Foreign Direct Investment, Technology Transfer, and Compliance Obligations
The 2023 Space Policy relaxes FDI restrictions in certain space sector segments. Non-resident Indians and foreign investors can now hold up to 100% equity in activities such as satellite services, ground segment equipment, and satellite data processing. However, critical segments including satellite launch vehicles and remote sensing satellites remain subject to FDI caps and require government approvals. Technology transfer requirements vary by activity. Companies manufacturing sensitive technologies such as launch vehicles or specialized satellites must engage in structured technology transfer to build domestic capabilities. This is a non-negotiable compliance requirement tied to licensing. Additionally, all space activities are subject to the Geospatial Information Regulation 2021, which restricts access to certain geospatial data and dictates accuracy parameters for remote sensing data. Private companies handling such data must comply with classification standards and ensure data does not reach restricted jurisdictions. Export of space hardware and technology also requires specific authorization from the Department of Space. Compliance with these regulatory layers is essential for operational continuity and avoiding penalties.
Practical Takeaways
India's Space Policy 2023 represents a watershed moment for the country's space economy.
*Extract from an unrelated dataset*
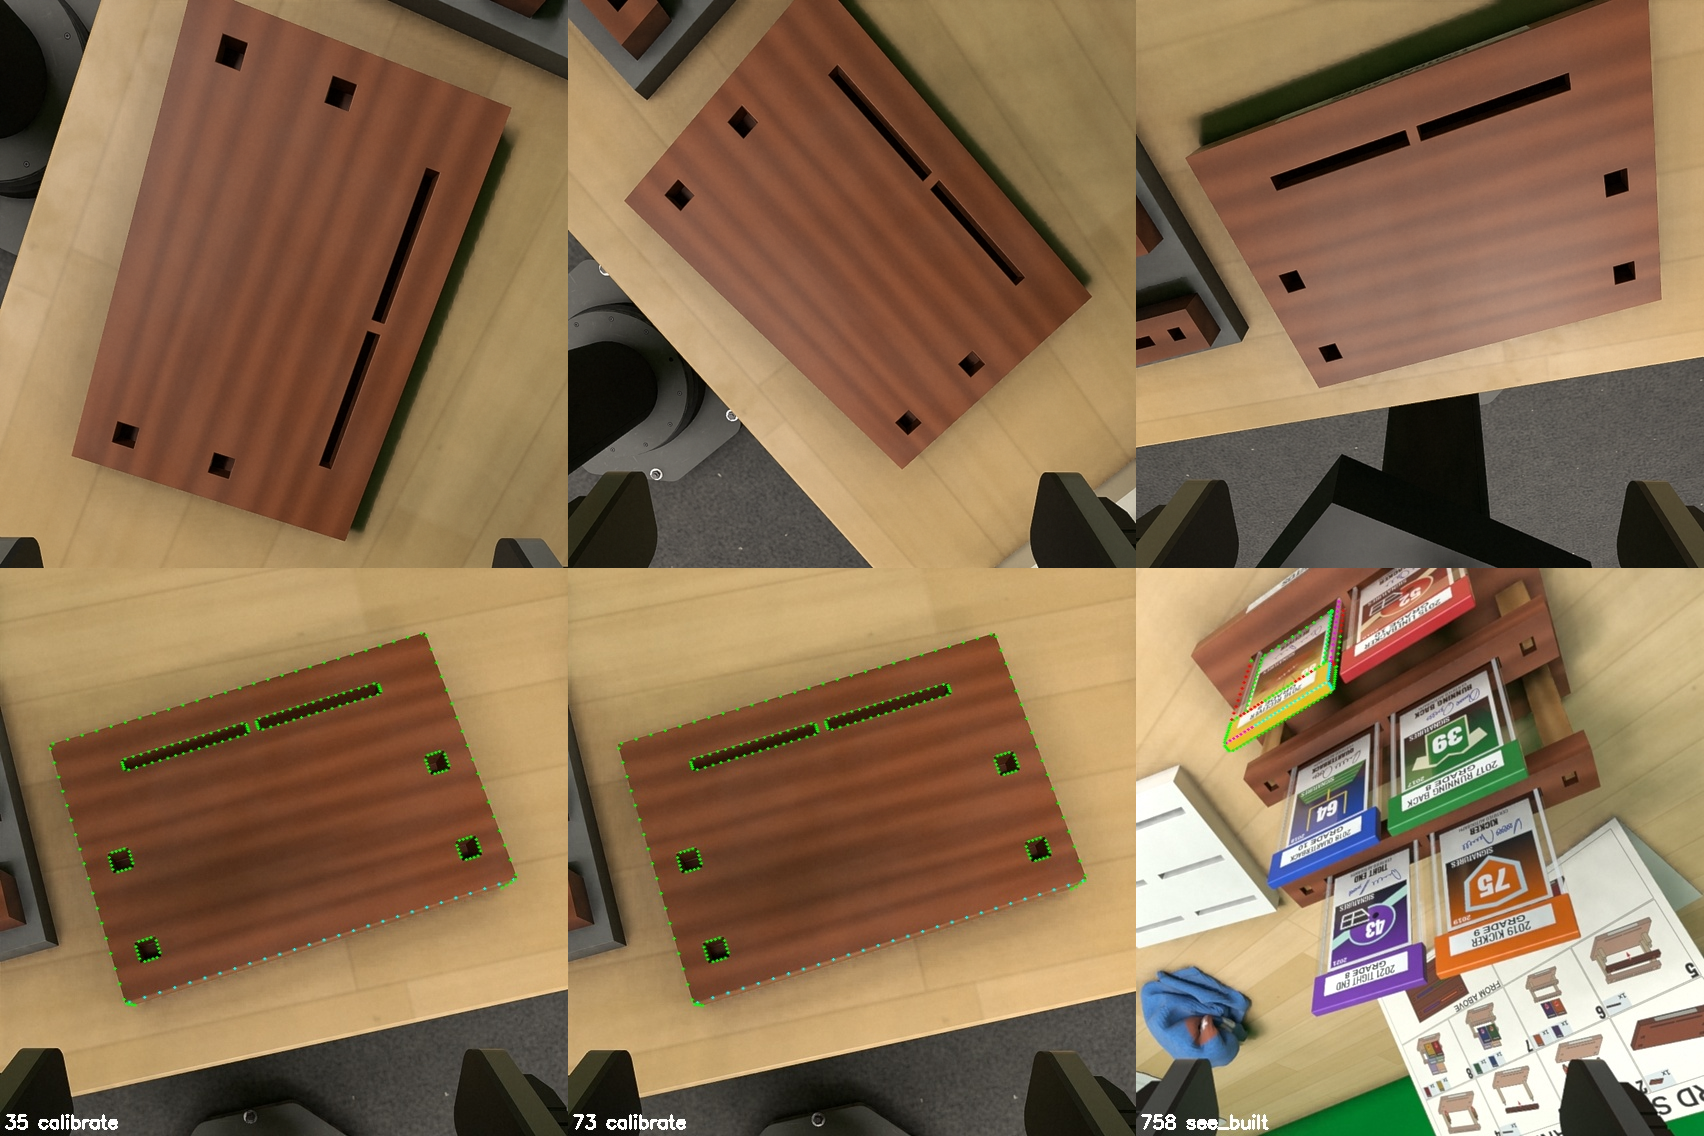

For entrepreneurs and enterprises, key takeaways include: identify your specific space activity and understand the relevant IN-SPACe licensing category; engage IN-SPACe early in your business planning to obtain authorization before capital expenditure; budget for compliance costs including security clearances and technology transfer obligations; assess FDI restrictions relevant to your activity and investor base; ensure your operations comply with geospatial information regulations and export controls; and leverage ISRO's facilities and launch services where cost-effective. The policy creates real opportunities, but success requires navigating a complex regulatory environment. Companies that understand these requirements and build compliance into their operations from inception will position themselves to benefit from India's opening space sector and contribute to India's emergence as a leading space economy.